With yesterday’s rain, everything smell “pretty” said Dagmar this morning. Donning clothes like it was October, she headed outside. Of course I had to open the door latch for her, poor thing she can’t reach that high.
We ventured out, first filling our lungs with as much air as possible. And then went down the steps to the garden.
Dagmar, like any child her age, is very curious.
Always looking under rocks, with squeals of delight when she discovers a snail, and a bit more apprehensive notes when she finds a millipede or an earwig. She doesn’t like those.
She also looks up, to the canopies of birches and poplars, balsam and oak: looking for nests and the throats of the songs we hear.
What she is really after are flowers. All sorts of flowers.
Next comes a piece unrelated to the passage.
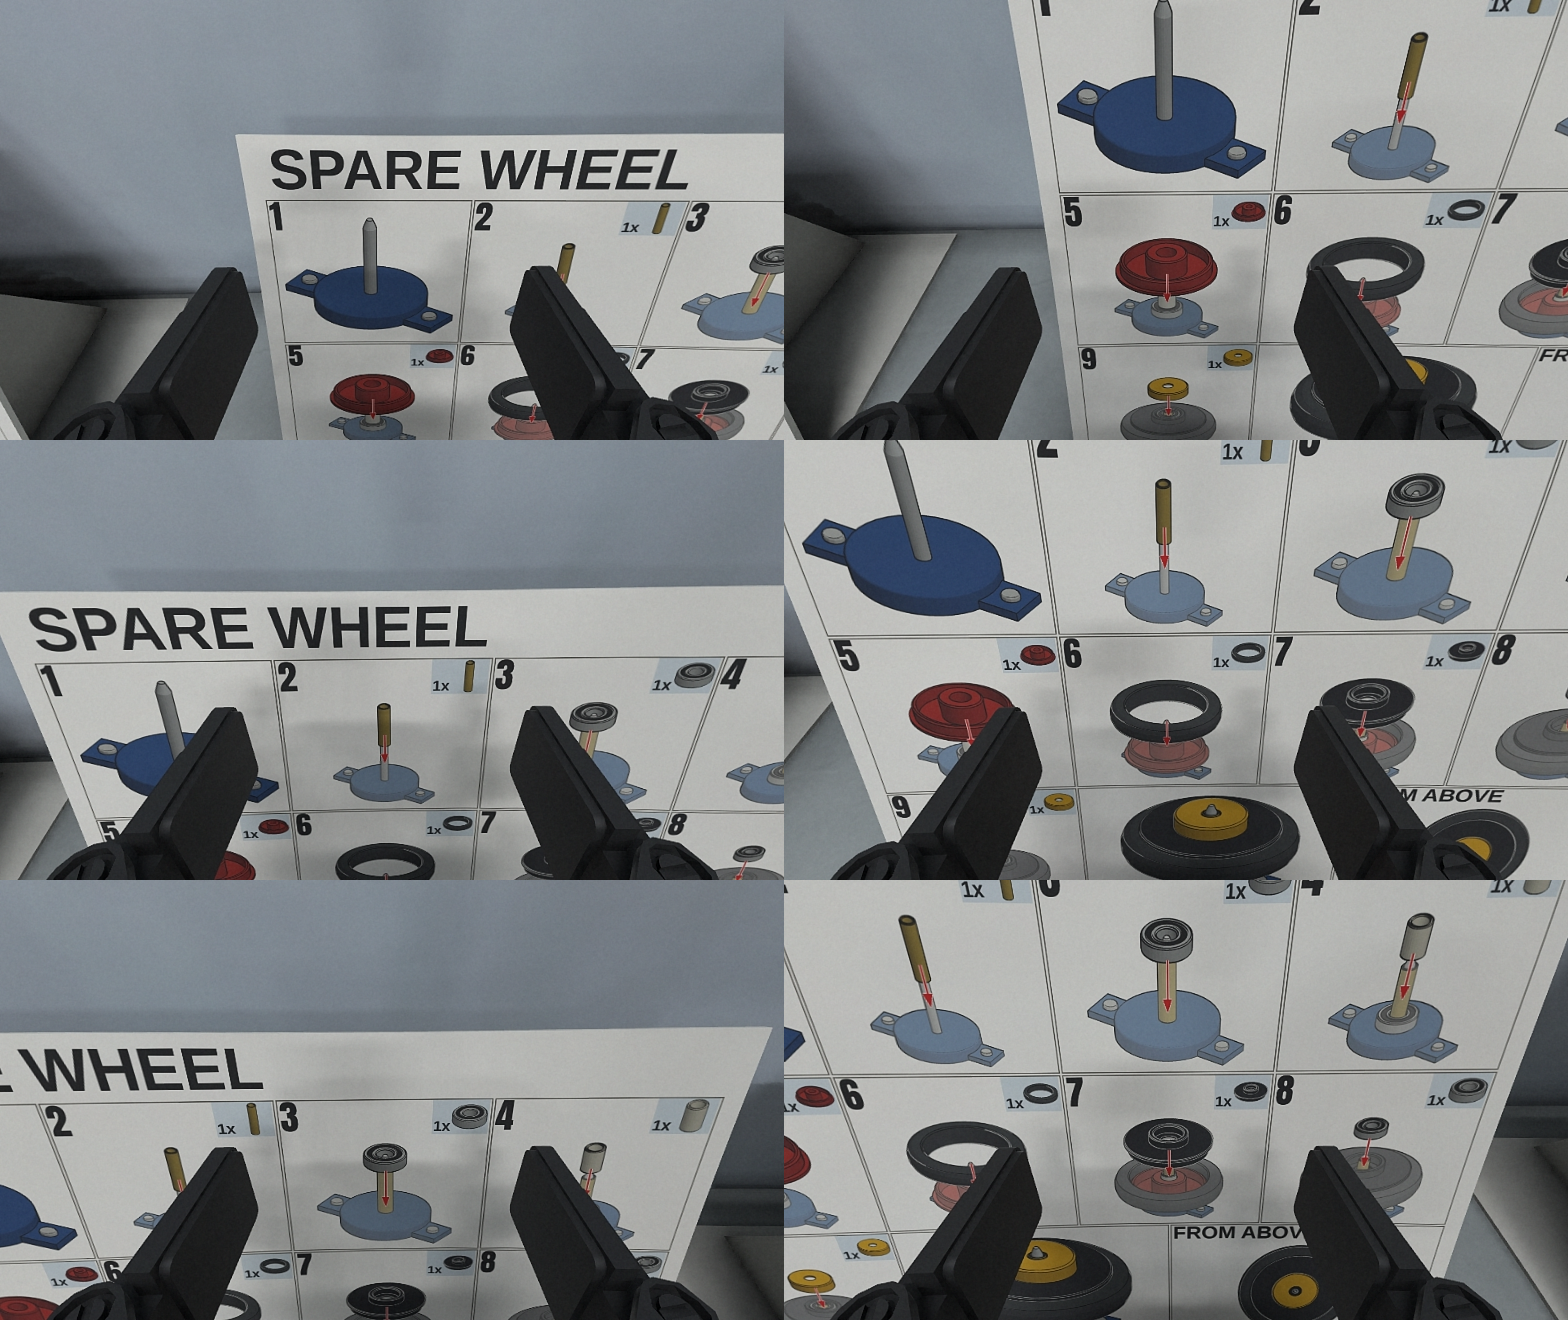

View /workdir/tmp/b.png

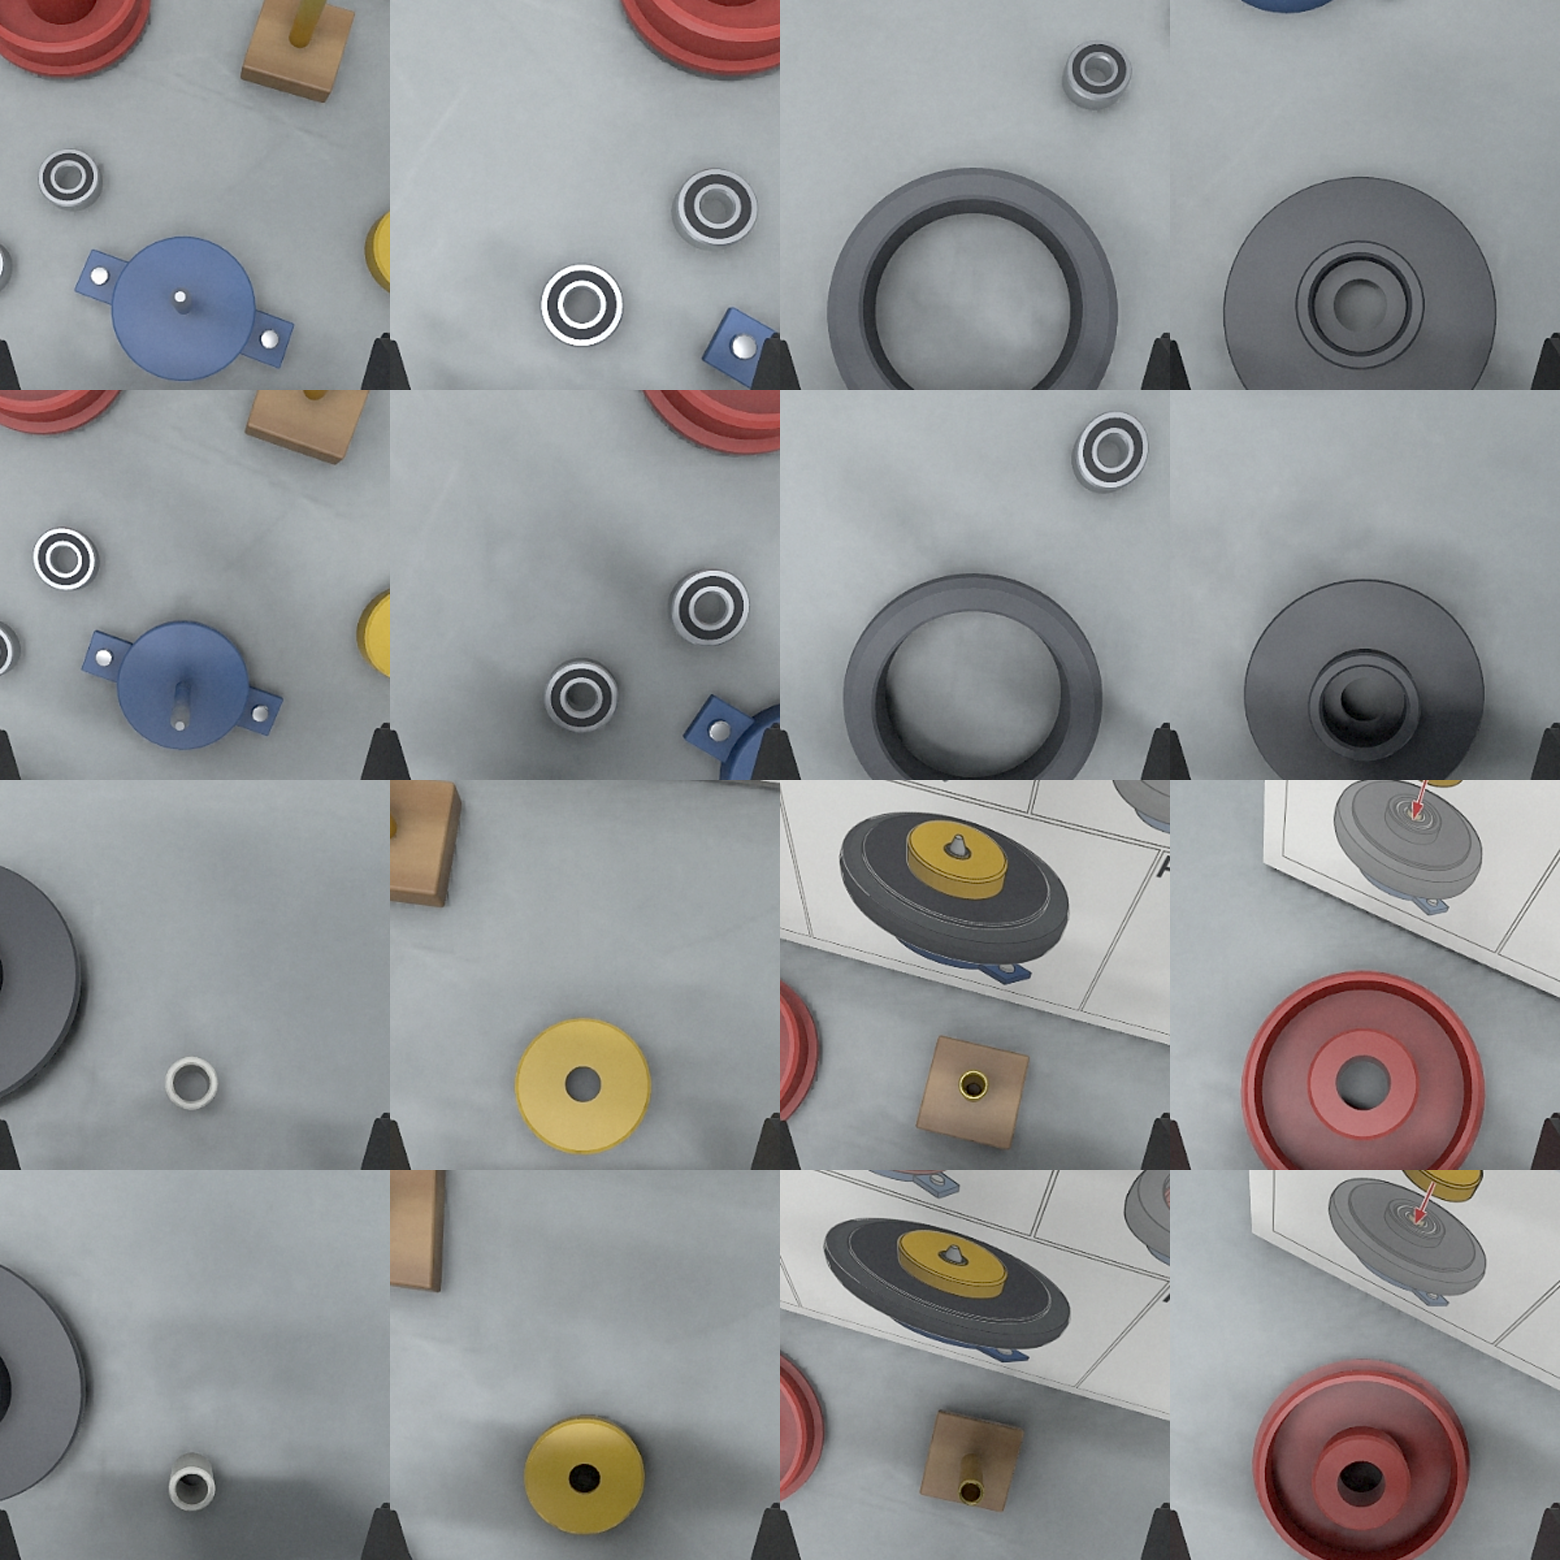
She knows the name of several wild ones and especially the cultivated ones in the flower beds.
She tries to name them all at once. Like it’s one big race. Like I am taking notes and I will grade her efforts.
I just giggle.
“Oh Dagmar, what is this little flower?” I ask her, knowing fully well the answer, but prompting her little naturalist heart.
“Oh yes, that’s mallow. Like marshmallow. You can eat it but it’s not like smores”. She grabs it in her chubby hands and tries to tuck it in a pocket.
Darn forgetful dollmaker. No pockets. The horror.
I volunteer to hold it for her but she asks to keep it atop her “good ear”.
She heard Grandma saying “to whisper in her good ear” and so she now has one too. Children do copy a lot the world around them.
Dagmar loves to sit and whisper stories, newly-made and good ones too, especially to Grandma. To anybody that listens.
The dog is usually her confidante. She tries hiding behind a curtain and tells the dog all her troubles.
Like the day the mail lady said hi, and she ran screaming inside the house because she thought she was a wicked witch of the west.
Or about the day the boys across the street teased her because she was wearing her “faberge cape” in the middle of summer.
More than stories, Dagmar loves to draw and paint. Finger painting is for babies, she said. So she prefers little brushes and your good pens.
She draws flowers, the dog, and clouds. Lots of clouds. Dagmar loves her dress because it has “so many clouds”.
You will find her most days, feet tucked under, or lying on her belly. Paper everywhere and lots of pens. A stubby pencil on her ear, a crayon on her hair, and maybe some inside her socks. She likes to be prepared for when the inspiration strikes.
Dagmar is looking for a home today. A home where she is taken on walks, given loads of paper, and told the names of all the flowers she encounters. She also wishes her new family can have the generosity of time to lie down on the tall grass and look at clouds. “And nuffin’ else”.
Dagmar is an 18” doll, made with cotton and wool. Her face has been sculpted with needle-felting techniques, eyes embroidered, and hair made of mohair.
Dagmar comes wearing her drop-waist linen dress, with added collar and puffed short-sleeves. Underwear and socks are made of cotton jersey. Shoes are made of merino and close with hemp ties. She comes with an upcycled fair-isle cape, as well as a matching set of beret and ruffle collar made of wool.
She is suitable for a child 6+ than can handle her with gentle hands. She is ready for play, paint and adventure. Her price is $1100 USD and shipping is $45 to the US and Canada, $65 International.
If you want to tempt your fortune and volunteer to take Dagmar home, please enter your details in the form below. Please only enter if you are personally interested in bringing her home, one entry per household. She will receive entries until tonight at 10 PM EST. After this, we will close the form and select a person at random to buy her and send a paypal invoice.
- - - THE FORM HAS BEEN DELETED NOW. DAGMAR FOUND A LOVING MOTHER TO TAKE CARE OF HER AND HER ECCENTRIC HEART. THANK YOU SO MUCH TO EVERYONE THAT VOLUNTEERED TO TAKE HER HOME.
A bit of background on Dagmar. I found her name quite some time ago, researching the Russian nobility. Dagmar was the original name of Maria Feodorovna, Dowager Empress Marie. Her initial title was Princess Dagmar of Denmark, and she was ever so fortunate to be read stories by Hans Christian Andersen himself. Her husband, Tsar Alexander III started the tradition of giving her an easter egg every year, created by the talented Peter Carl Fabergé, and now known as the Imperial Fabergé eggs. Her son Nicholas II continued the tradition, giving his mother and wife an egg every year.
Dagmar is very proud of her name, and loves her cape, which reminds her of the intricate delicacies of the eggs.
Thank you so much for reading my stories, and loving my dolls. If you are entering for Dagmar, I not only wish you luck but patience with her. May the force be with you!.